Didier and Elise may look like a good fit when they fall in love at first sight and start a life together on his rundown farm, but appearances can be deceiving. This lanky bearded bluegrass banjo playing man is a romantic atheist whereas Elise, a beautiful blond hippy tattoo artist who maps her life out by the ink on her body, is a religious realist.
They both share a passion for each other and also for making music together and when Elise becomes suddenly pregnant, they extend this to Maybelle their child too. It’s a big happy family until one day Maybelle, now aged 7, is diagnosed with a terminal illness. Elise finds solace in her spirituality and in religious symbolism, whereas an desolate Didier focuses his anger at raging at the fanatics of the religious right who are successful in banning cell stem research that could help others like his child.
Keeping their lives together becomes more difficult as they get mired in their grief, and this couple that were inseparable can now barely speak to each other and are bound to go their desperate ways.
In this story co-written from a play by lead actor Johan Heldenberg (Didier) what strikes one most is the sheer intensity of every single part of the story. Right from the very raw love-making of the pair, to the heart wrenching twist of the child’s sudden illness. When Didier suddenly loses his cool completely and rants and rages at the audience in the middle of his band’s performance he is really asking what the point of life actually is if tragedies like the loss of his child can occur.

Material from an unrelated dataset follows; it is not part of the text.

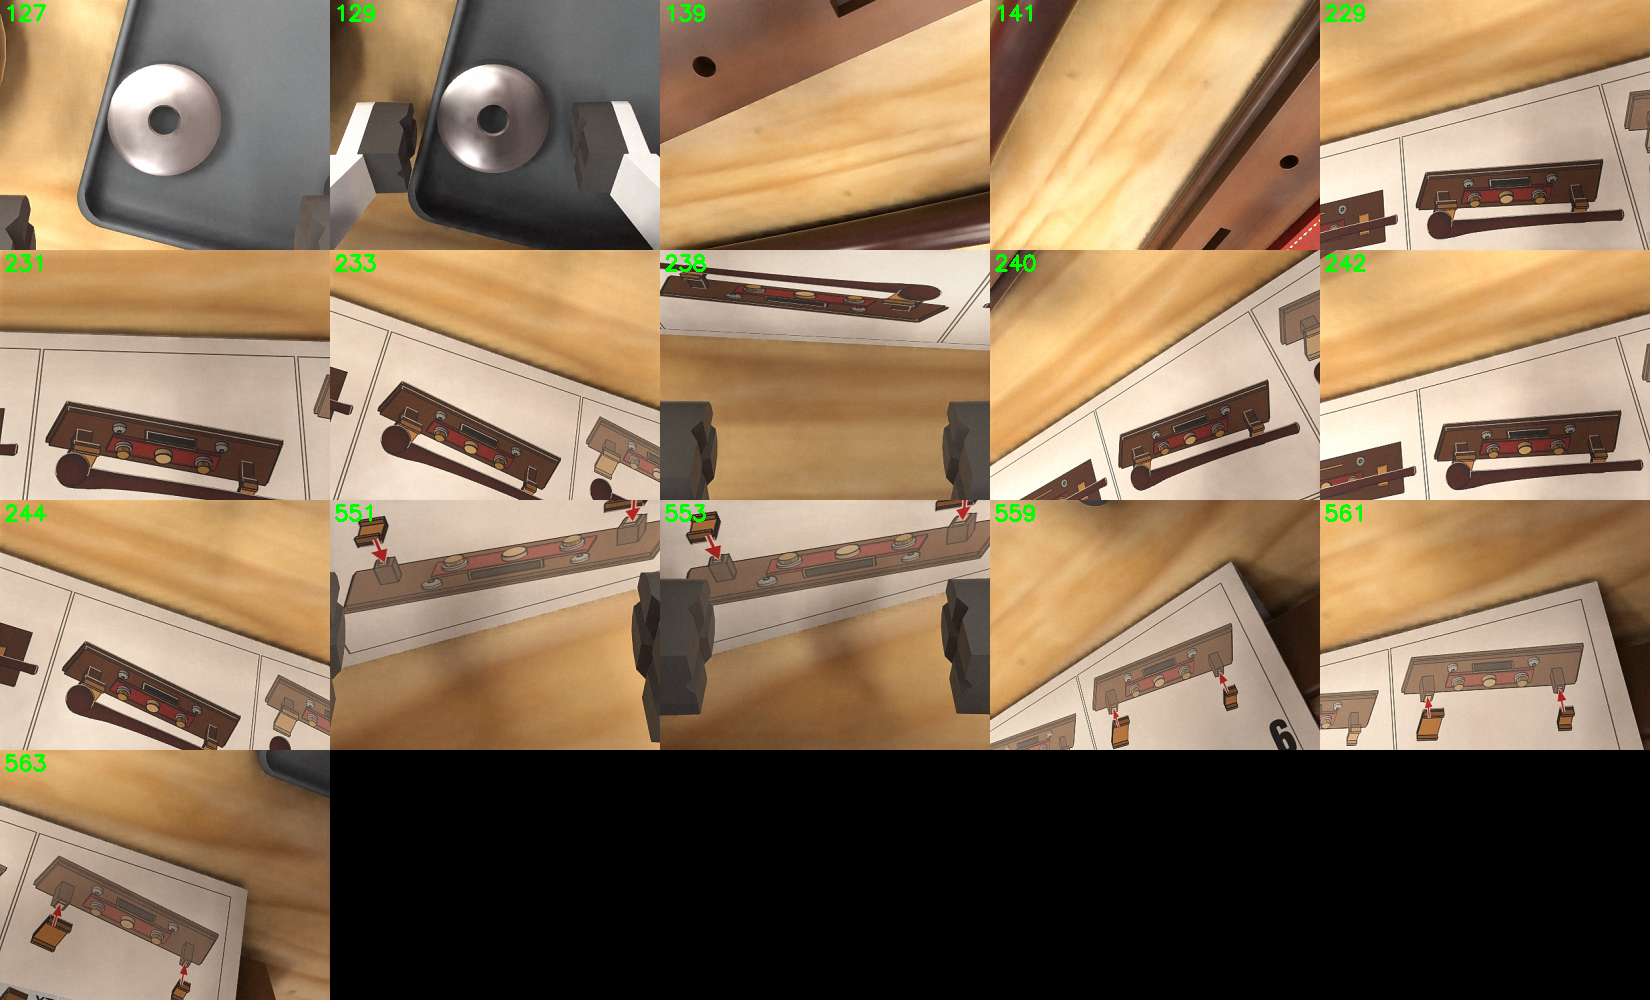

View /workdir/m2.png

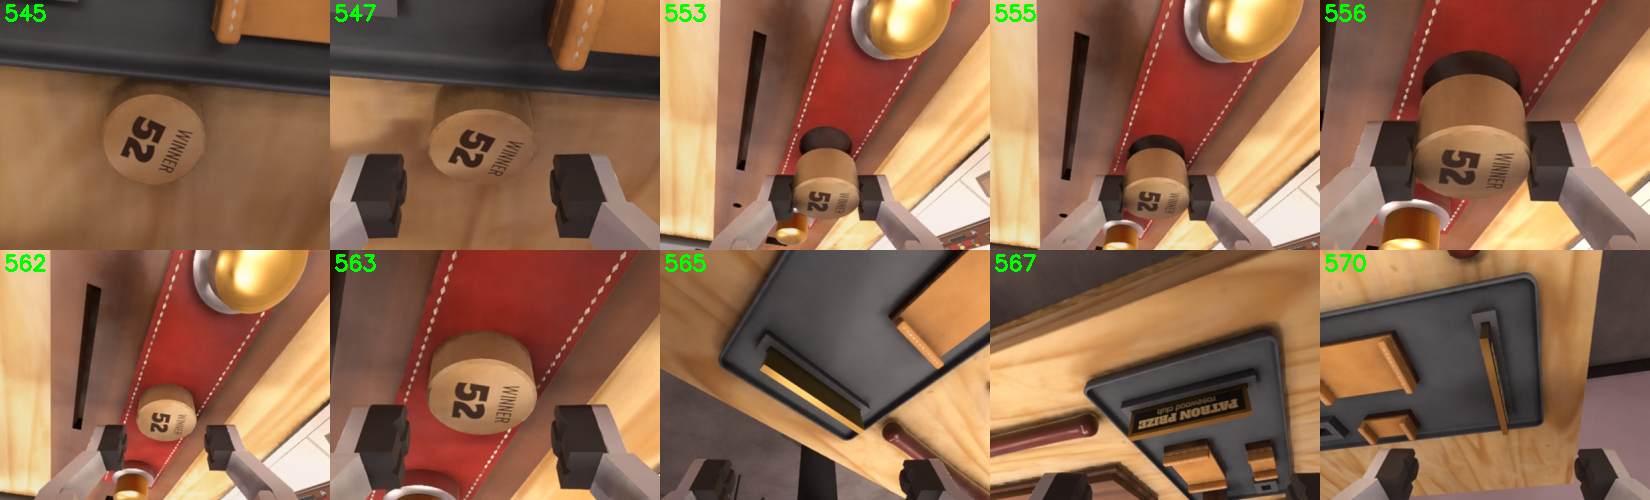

The irony is that this Flemish man has always been so impressed with everything American as he believes life there is perfection, yet he can see from his TV (Pres. Bush at a news conference) that the culprits who are stopping the medical research are in his precious USA. And the Appalachian music he is devoted to sing is deeply infused with the God that he hates so much.
It’s an immensely powerful and painfully devastating movie that will move you to tears more than once. Watching the pair struggle to come to terms with having to witness the sheer cruelty of Maybelle’s suffering, (with a staggeringly realistic performance from an exceptionally talented five year old Nell Cattrysse) and then trying to find some rationality in the situation just exasperates their anger even more.
And lest I should forget, there is the glorious haunting Bluegrass music that peppers the whole story ….. and all sung and played by the actors themselves.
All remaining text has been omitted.